Ditto what Vince said, word for word, exactly.
 
"List your toughest task and how you fixed it"

90% of the tech advice here and on the internet is theoretical. Meaning that 90% of people are passing around completely bogus information, something they read and misinterpreted or just something made up from their imaginations that might work. Real hands on experience is in very short supply. How to fix that? Be aware that just about everything you read is wrong, particularly from those with thousands of previous comments. They spend more time parked in chairs instead of really doing anything. Better to just figure it out yourself.
 
While sitting in the barber shop on Tuesday waiting for Floyd to give me a haircut I picked up a "home Carpentry Workshop" magazine. One part I was reading was so ridiculous I thought to myself who the heck can write this B.S. Having been a carpenter since 69 I do notice a lot of bad information in these how to do it rags. I also see lots of good stuff too. Things that I have tried and have worked." Gotta take things with a grain of salt" old dad would say.

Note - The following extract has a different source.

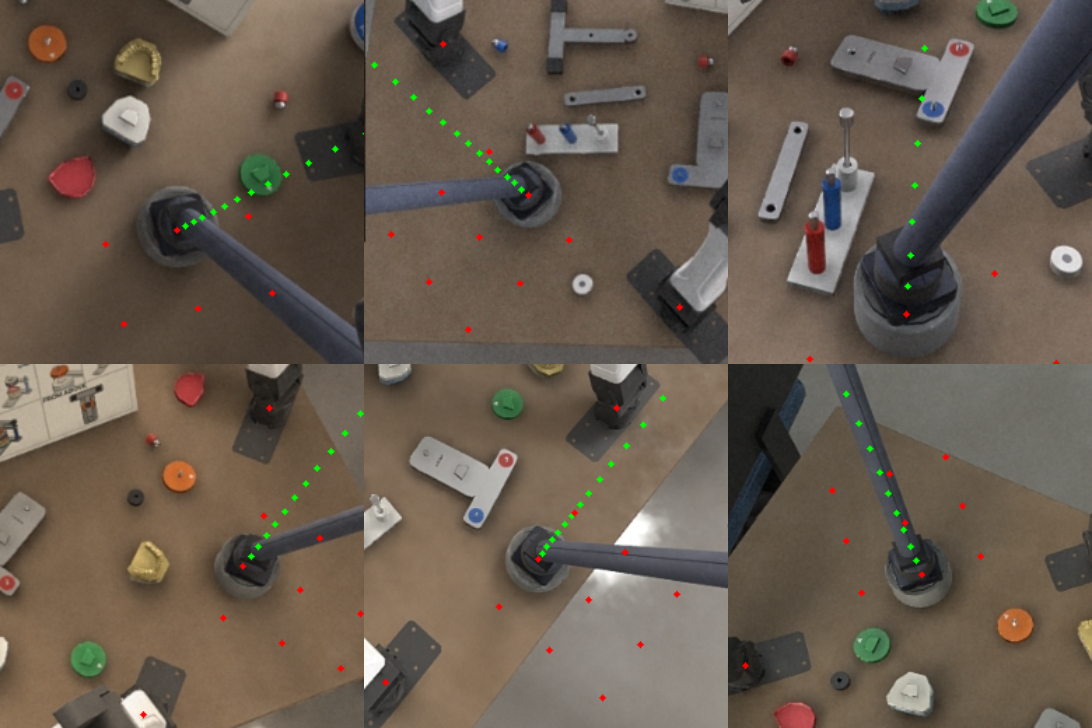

I have found the information shared here on the CABE is excellent.
Many of us here on the CABE have other hobbies that share the same things in working on a bike.[painting, metal work, leather work etc.] Lots of us have retired from industry and just plain know helpful stuff that works.
I have found that the folks here on the CABE, are especially in love [it's fair to say] with this hobby. And with any passion one accumulates lots of knowledge and it is to our benefit that they share it. The information here is mostly spot on, by lots of dedicated good people.
90 % B. S. on the CABE? NO WAY!
The restoration thread is for posting positive ways for the problems we come across and helpful hints........ Period.